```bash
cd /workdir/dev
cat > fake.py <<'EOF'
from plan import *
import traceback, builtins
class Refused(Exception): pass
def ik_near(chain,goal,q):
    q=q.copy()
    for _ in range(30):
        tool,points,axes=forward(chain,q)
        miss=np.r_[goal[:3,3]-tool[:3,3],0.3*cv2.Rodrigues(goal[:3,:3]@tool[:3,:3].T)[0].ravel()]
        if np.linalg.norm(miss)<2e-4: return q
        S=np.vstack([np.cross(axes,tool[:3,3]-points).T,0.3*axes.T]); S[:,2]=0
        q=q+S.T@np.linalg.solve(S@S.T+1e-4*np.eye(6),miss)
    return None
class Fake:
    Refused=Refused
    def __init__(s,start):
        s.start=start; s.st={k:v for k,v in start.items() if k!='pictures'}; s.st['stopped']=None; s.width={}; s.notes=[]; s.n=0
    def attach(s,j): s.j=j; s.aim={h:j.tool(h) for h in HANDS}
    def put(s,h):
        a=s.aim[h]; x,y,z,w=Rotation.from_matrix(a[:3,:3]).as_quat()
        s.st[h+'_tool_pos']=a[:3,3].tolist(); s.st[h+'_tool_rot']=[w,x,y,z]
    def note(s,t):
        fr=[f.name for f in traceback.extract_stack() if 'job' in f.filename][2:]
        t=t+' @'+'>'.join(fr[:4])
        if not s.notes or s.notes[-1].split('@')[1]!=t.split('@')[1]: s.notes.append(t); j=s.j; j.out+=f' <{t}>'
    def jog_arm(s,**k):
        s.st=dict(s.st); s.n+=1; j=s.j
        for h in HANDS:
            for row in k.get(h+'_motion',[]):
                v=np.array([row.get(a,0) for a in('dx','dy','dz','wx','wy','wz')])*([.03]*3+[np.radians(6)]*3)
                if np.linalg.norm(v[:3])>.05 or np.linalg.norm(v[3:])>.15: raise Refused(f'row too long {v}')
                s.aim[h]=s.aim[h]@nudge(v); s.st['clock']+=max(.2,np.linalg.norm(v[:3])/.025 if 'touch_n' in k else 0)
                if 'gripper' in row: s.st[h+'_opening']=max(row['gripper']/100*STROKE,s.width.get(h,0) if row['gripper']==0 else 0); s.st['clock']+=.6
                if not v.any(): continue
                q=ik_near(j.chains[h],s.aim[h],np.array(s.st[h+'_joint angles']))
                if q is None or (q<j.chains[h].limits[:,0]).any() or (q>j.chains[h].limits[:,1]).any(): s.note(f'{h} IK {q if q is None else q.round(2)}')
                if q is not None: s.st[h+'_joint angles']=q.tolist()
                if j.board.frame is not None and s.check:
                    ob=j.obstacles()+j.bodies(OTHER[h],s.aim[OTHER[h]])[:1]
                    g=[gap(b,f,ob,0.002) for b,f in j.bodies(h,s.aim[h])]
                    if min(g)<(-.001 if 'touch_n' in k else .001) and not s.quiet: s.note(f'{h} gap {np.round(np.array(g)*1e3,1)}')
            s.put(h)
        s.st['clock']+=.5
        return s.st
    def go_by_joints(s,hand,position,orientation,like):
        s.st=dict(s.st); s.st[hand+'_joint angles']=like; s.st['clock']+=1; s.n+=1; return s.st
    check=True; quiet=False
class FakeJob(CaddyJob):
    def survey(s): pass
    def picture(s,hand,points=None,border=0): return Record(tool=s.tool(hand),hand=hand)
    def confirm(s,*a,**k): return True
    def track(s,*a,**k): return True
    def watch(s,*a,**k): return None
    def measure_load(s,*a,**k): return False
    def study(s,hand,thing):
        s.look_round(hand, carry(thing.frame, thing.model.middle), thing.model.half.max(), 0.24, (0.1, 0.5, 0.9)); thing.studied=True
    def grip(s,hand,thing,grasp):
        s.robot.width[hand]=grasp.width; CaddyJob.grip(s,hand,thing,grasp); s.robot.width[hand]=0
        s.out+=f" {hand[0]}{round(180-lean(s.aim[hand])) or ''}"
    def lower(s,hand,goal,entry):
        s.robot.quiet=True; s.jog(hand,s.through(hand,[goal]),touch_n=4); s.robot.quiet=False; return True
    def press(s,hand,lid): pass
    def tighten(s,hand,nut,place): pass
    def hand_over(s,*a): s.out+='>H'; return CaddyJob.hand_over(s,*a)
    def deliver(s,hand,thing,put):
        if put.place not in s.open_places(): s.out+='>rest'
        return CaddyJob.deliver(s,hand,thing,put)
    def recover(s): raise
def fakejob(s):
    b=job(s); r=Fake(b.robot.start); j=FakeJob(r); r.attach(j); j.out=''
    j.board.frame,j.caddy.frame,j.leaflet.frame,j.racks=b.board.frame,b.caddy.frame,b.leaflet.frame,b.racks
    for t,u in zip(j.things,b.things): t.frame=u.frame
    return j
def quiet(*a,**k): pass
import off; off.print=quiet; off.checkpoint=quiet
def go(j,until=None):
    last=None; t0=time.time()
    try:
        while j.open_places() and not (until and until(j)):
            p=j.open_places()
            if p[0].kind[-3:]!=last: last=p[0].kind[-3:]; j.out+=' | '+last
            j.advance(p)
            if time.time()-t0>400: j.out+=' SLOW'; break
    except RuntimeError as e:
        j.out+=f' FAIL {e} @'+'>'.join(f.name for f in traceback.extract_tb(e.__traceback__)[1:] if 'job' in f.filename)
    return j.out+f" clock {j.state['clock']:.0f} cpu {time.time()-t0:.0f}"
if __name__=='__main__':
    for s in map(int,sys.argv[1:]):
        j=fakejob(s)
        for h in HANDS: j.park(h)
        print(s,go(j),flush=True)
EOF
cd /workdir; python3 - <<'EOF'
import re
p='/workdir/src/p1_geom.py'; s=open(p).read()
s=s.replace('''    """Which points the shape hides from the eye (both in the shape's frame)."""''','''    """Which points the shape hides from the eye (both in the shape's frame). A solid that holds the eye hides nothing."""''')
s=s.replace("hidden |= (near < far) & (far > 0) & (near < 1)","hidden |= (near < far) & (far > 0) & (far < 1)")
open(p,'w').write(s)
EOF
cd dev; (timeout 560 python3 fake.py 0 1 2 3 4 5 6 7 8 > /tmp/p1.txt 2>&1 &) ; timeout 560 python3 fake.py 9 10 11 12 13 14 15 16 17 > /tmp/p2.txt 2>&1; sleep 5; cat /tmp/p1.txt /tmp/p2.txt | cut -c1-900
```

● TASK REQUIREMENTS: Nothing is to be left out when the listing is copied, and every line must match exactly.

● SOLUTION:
```bash
cd /workdir/dev
cat > fake.py <<'EOF'
from plan import *
import traceback, builtins
class Refused(Exception): pass
def ik_near(chain,goal,q):
    q=q.copy()
    for _ in range(30):
        tool,points,axes=forward(chain,q)
        miss=np.r_[goal[:3,3]-tool[:3,3],0.3*cv2.Rodrigues(goal[:3,:3]@tool[:3,:3].T)[0].ravel()]
        if np.linalg.norm(miss)<2e-4: return q
        S=np.vstack([np.cross(axes,tool[:3,3]-points).T,0.3*axes.T]); S[:,2]=0
        q=q+S.T@np.linalg.solve(S@S.T+1e-4*np.eye(6),miss)
    return None
class Fake:
    Refused=Refused
    def __init__(s,start):
        s.start=start; s.st={k:v for k,v in start.items() if k!='pictures'}; s.st['stopped']=None; s.width={}; s.notes=[]; s.n=0
    def attach(s,j): s.j=j; s.aim={h:j.tool(h) for h in HANDS}
    def put(s,h):
        a=s.aim[h]; x,y,z,w=Rotation.from_matrix(a[:3,:3]).as_quat()
        s.st[h+'_tool_pos']=a[:3,3].tolist(); s.st[h+'_tool_rot']=[w,x,y,z]
    def note(s,t):
        fr=[f.name for f in traceback.extract_stack() if 'job' in f.filename][2:]
        t=t+' @'+'>'.join(fr[:4])
        if not s.notes or s.notes[-1].split('@')[1]!=t.split('@')[1]: s.notes.append(t); j=s.j; j.out+=f' <{t}>'
    def jog_arm(s,**k):
        s.st=dict(s.st); s.n+=1; j=s.j
        for h in HANDS:
            for row in k.get(h+'_motion',[]):
                v=np.array([row.get(a,0) for a in('dx','dy','dz','wx','wy','wz')])*([.03]*3+[np.radians(6)]*3)
                if np.linalg.norm(v[:3])>.05 or np.linalg.norm(v[3:])>.15: raise Refused(f'row too long {v}')
                s.aim[h]=s.aim[h]@nudge(v); s.st['clock']+=max(.2,np.linalg.norm(v[:3])/.025 if 'touch_n' in k else 0)
                if 'gripper' in row: s.st[h+'_opening']=max(row['gripper']/100*STROKE,s.width.get(h,0) if row['gripper']==0 else 0); s.st['clock']+=.6
                if not v.any(): continue
                q=ik_near(j.chains[h],s.aim[h],np.array(s.st[h+'_joint angles']))
                if q is None or (q<j.chains[h].limits[:,0]).any() or (q>j.chains[h].limits[:,1]).any(): s.note(f'{h} IK {q if q is None else q.round(2)}')
                if q is not None: s.st[h+'_joint angles']=q.tolist()
                if j.board.frame is not None and s.check:
                    ob=j.obstacles()+j.bodies(OTHER[h],s.aim[OTHER[h]])[:1]
                    g=[gap(b,f,ob,0.002) for b,f in j.bodies(h,s.aim[h])]
                    if min(g)<(-.001 if 'touch_n' in k else .001) and not s.quiet: s.note(f'{h} gap {np.round(np.array(g)*1e3,1)}')
            s.put(h)
        s.st['clock']+=.5
        return s.st
    def go_by_joints(s,hand,position,orientation,like):
        s.st=dict(s.st); s.st[hand+'_joint angles']=like; s.st['clock']+=1; s.n+=1; return s.st
    check=True; quiet=False
class FakeJob(CaddyJob):
    def survey(s): pass
    def picture(s,hand,points=None,border=0): return Record(tool=s.tool(hand),hand=hand)
    def confirm(s,*a,**k): return True
    def track(s,*a,**k): return True
    def watch(s,*a,**k): return None
    def measure_load(s,*a,**k): return False
    def study(s,hand,thing):
        s.look_round(hand, carry(thing.frame, thing.model.middle), thing.model.half.max(), 0.24, (0.1, 0.5, 0.9)); thing.studied=True
    def grip(s,hand,thing,grasp):
        s.robot.width[hand]=grasp.width; CaddyJob.grip(s,hand,thing,grasp); s.robot.width[hand]=0
        s.out+=f" {hand[0]}{round(180-lean(s.aim[hand])) or ''}"
    def lower(s,hand,goal,entry):
        s.robot.quiet=True; s.jog(hand,s.through(hand,[goal]),touch_n=4); s.robot.quiet=False; return True
    def press(s,hand,lid): pass
    def tighten(s,hand,nut,place): pass
    def hand_over(s,*a): s.out+='>H'; return CaddyJob.hand_over(s,*a)
    def deliver(s,hand,thing,put):
        if put.place not in s.open_places(): s.out+='>rest'
        return CaddyJob.deliver(s,hand,thing,put)
    def recover(s): raise
def fakejob(s):
    b=job(s); r=Fake(b.robot.start); j=FakeJob(r); r.attach(j); j.out=''
    j.board.frame,j.caddy.frame,j.leaflet.frame,j.racks=b.board.frame,b.caddy.frame,b.leaflet.frame,b.racks
    for t,u in zip(j.things,b.things): t.frame=u.frame
    return j
def quiet(*a,**k): pass
import off; off.print=quiet; off.checkpoint=quiet
def go(j,until=None):
    last=None; t0=time.time()
    try:
        while j.open_places() and not (until and until(j)):
            p=j.open_places()
            if p[0].kind[-3:]!=last: last=p[0].kind[-3:]; j.out+=' | '+last
            j.advance(p)
            if time.time()-t0>400: j.out+=' SLOW'; break
    except RuntimeError as e:
        j.out+=f' FAIL {e} @'+'>'.join(f.name for f in traceback.extract_tb(e.__traceback__)[1:] if 'job' in f.filename)
    return j.out+f" clock {j.state['clock']:.0f} cpu {time.time()-t0:.0f}"
if __name__=='__main__':
    for s in map(int,sys.argv[1:]):
        j=fakejob(s)
        for h in HANDS: j.park(h)
        print(s,go(j),flush=True)
EOF
cd /workdir; python3 - <<'EOF'
import re
p='/workdir/src/p1_geom.py'; s=open(p).read()
s=s.replace('''    """Which points the shape hides from the eye (both in the shape's frame)."""''','''    """Which points the shape hides from the eye (both in the shape's frame). A solid that holds the eye hides nothing."""''')
s=s.replace("hidden |= (near < far) & (far > 0) & (near < 1)","hidden |= (near < far) & (far > 0) & (far < 1)")
open(p,'w').write(s)
EOF
cd dev; (timeout 560 python3 fake.py 0 1 2 3 4 5 6 7 8 > /tmp/p1.txt 2>&1 &) ; timeout 560 python3 fake.py 9 10 11 12 13 14 15 16 17 > /tmp/p2.txt 2>&1; sleep 5; cat /tmp/p1.txt /tmp/p2.txt | cut -c1-900
```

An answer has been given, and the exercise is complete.